Suppose Jane is a new hire in your organization.

At the end of the hiring process, HR notify IT operations of Jane's start date. A member of IT Operations (with no Active Directory knowledge) goes to your Service Desk system, raises a new ticket, and completes a simple form about Jane's role in your organisation.

From the information entered, the Service Desk system creates an xml file and submits it to BizTalk.
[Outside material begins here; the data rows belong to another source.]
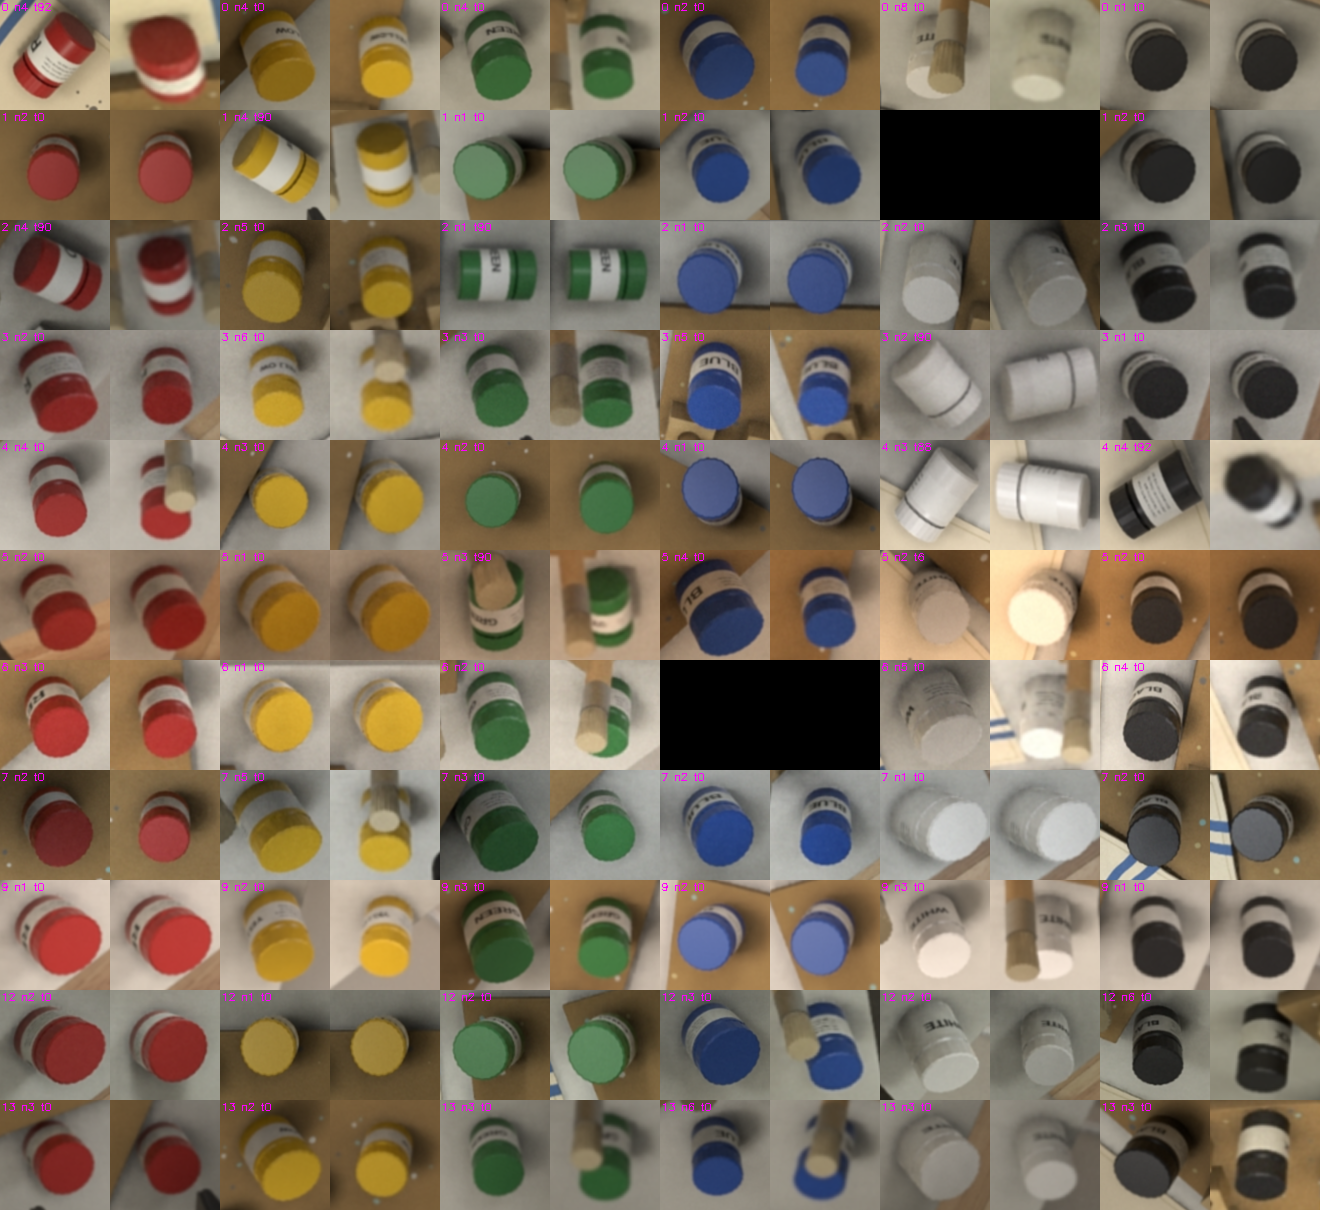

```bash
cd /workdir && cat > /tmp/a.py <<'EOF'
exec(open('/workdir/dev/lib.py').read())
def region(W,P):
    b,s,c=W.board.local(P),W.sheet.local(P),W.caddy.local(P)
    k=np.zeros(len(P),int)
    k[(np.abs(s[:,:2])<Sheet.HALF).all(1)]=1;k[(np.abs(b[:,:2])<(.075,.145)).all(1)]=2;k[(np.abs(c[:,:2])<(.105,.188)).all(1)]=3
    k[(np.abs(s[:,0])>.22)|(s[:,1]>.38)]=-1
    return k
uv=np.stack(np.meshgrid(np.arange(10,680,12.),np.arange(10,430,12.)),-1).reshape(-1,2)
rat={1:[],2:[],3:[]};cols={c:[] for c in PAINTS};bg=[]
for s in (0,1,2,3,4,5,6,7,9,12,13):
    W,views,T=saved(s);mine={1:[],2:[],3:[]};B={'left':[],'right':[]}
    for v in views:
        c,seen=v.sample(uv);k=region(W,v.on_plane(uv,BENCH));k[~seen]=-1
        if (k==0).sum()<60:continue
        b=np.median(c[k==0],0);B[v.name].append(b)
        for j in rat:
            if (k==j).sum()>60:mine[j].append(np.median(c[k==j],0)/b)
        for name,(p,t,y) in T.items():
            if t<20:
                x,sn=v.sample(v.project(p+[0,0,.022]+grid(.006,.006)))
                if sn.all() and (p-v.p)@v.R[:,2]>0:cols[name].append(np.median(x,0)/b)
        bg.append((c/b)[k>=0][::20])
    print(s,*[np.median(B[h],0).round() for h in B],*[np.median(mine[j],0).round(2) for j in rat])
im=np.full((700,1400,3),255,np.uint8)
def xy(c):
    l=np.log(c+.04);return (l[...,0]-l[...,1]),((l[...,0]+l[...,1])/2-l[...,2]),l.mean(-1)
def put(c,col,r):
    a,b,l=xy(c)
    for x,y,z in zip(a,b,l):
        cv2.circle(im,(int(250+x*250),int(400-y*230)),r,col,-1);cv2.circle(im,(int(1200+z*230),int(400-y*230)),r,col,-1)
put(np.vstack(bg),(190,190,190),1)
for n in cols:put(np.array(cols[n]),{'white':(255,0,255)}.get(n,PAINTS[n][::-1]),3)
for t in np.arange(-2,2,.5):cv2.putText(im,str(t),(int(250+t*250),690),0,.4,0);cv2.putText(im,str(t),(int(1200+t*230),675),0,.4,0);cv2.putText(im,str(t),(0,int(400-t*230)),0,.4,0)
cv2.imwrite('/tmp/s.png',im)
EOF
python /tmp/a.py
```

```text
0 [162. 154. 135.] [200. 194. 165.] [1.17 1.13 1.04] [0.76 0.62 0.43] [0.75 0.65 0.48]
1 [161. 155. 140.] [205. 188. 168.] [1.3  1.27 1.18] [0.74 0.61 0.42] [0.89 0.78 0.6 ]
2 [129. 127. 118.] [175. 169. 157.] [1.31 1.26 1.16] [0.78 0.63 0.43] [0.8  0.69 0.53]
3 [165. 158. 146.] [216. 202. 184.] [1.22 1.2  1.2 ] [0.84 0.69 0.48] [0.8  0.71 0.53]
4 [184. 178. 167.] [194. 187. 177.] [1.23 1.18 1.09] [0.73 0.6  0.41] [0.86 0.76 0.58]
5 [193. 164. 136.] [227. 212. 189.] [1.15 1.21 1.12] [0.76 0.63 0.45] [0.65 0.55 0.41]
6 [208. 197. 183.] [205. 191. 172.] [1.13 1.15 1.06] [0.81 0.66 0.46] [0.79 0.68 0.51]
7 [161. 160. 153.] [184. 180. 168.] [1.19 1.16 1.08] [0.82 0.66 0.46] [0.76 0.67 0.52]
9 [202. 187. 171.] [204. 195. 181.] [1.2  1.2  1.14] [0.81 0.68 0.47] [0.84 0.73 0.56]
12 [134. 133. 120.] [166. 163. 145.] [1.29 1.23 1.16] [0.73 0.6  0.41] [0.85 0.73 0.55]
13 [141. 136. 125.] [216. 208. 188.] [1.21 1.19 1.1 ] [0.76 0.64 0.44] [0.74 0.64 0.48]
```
BizTalk uses the information in the message and ActiveADAPTER to:

  • create Jane's Active Directory account
  • synchronize Jane's Active Directory telephone numbers, office location, and Manager's name from the information in HR system entered during the recruitment process
  • set a first-use password for Jane and specify that it must be changed on first logon
  • grant Jane access to the resources she will need by placing her in a number of security groups

On Jane's first day BizTalk uses ActiveADAPTER to enable Jane's account and emails the first-use password to her Manager at 8am.

On arrival, Jane is given her first-use password and logs on with access to everything she needs.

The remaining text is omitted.